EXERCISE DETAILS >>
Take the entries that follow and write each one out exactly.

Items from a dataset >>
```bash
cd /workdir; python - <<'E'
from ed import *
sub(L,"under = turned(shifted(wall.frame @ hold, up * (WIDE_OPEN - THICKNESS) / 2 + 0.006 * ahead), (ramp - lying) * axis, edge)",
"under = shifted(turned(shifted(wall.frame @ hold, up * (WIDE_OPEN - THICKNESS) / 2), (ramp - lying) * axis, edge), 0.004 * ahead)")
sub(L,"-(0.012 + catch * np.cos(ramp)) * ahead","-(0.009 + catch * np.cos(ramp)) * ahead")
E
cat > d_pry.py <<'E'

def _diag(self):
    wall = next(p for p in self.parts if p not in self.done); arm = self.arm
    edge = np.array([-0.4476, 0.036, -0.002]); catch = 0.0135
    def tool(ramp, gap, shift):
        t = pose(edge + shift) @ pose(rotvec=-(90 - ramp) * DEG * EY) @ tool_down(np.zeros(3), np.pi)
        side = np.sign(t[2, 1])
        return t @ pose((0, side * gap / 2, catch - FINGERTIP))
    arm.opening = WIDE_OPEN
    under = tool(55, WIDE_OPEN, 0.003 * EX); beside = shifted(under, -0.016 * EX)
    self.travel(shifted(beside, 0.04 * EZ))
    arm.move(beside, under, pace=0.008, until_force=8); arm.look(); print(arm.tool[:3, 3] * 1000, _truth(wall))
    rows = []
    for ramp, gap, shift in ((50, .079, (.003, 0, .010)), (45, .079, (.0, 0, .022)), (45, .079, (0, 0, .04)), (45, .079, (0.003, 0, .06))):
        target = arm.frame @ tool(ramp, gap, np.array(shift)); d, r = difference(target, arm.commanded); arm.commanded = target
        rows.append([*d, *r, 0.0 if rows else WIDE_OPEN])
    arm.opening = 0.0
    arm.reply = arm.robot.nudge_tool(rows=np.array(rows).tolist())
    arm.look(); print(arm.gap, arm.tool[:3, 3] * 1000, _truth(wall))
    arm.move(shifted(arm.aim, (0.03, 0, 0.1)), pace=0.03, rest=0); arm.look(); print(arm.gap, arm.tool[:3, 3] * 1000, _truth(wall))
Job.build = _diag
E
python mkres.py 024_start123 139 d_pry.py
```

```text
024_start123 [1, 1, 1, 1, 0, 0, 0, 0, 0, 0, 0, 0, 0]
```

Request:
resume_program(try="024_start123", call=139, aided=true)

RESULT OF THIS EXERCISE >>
```bash
cd /workdir; python - <<'E'
from ed import *
sub(L,"under = turned(shifted(wall.frame @ hold, up * (WIDE_OPEN - THICKNESS) / 2 + 0.006 * ahead), (ramp - lying) * axis, edge)",
"under = shifted(turned(shifted(wall.frame @ hold, up * (WIDE_OPEN - THICKNESS) / 2), (ramp - lying) * axis, edge), 0.004 * ahead)")
sub(L,"-(0.012 + catch * np.cos(ramp)) * ahead","-(0.009 + catch * np.cos(ramp)) * ahead")
E
cat > d_pry.py <<'E'

def _diag(self):
    wall = next(p for p in self.parts if p not in self.done); arm = self.arm
    edge = np.array([-0.4476, 0.036, -0.002]); catch = 0.0135
    def tool(ramp, gap, shift):
        t = pose(edge + shift) @ pose(rotvec=-(90 - ramp) * DEG * EY) @ tool_down(np.zeros(3), np.pi)
        side = np.sign(t[2, 1])
        return t @ pose((0, side * gap / 2, catch - FINGERTIP))
    arm.opening = WIDE_OPEN
    under = tool(55, WIDE_OPEN, 0.003 * EX); beside = shifted(under, -0.016 * EX)
    self.travel(shifted(beside, 0.04 * EZ))
    arm.move(beside, under, pace=0.008, until_force=8); arm.look(); print(arm.tool[:3, 3] * 1000, _truth(wall))
    rows = []
    for ramp, gap, shift in ((50, .079, (.003, 0, .010)), (45, .079, (.0, 0, .022)), (45, .079, (0, 0, .04)), (45, .079, (0.003, 0, .06))):
        target = arm.frame @ tool(ramp, gap, np.array(shift)); d, r = difference(target, arm.commanded); arm.commanded = target
        rows.append([*d, *r, 0.0 if rows else WIDE_OPEN])
    arm.opening = 0.0
    arm.reply = arm.robot.nudge_tool(rows=np.array(rows).tolist())
    arm.look(); print(arm.gap, arm.tool[:3, 3] * 1000, _truth(wall))
    arm.move(shifted(arm.aim, (0.03, 0, 0.1)), pace=0.03, rest=0); arm.look(); print(arm.gap, arm.tool[:3, 3] * 1000, _truth(wall))
Job.build = _diag
E
python mkres.py 024_start123 139 d_pry.py
```

```text
024_start123 [1, 1, 1, 1, 0, 0, 0, 0, 0, 0, 0, 0, 0]
```

Request:
resume_program(try="024_start123", call=139, aided=true)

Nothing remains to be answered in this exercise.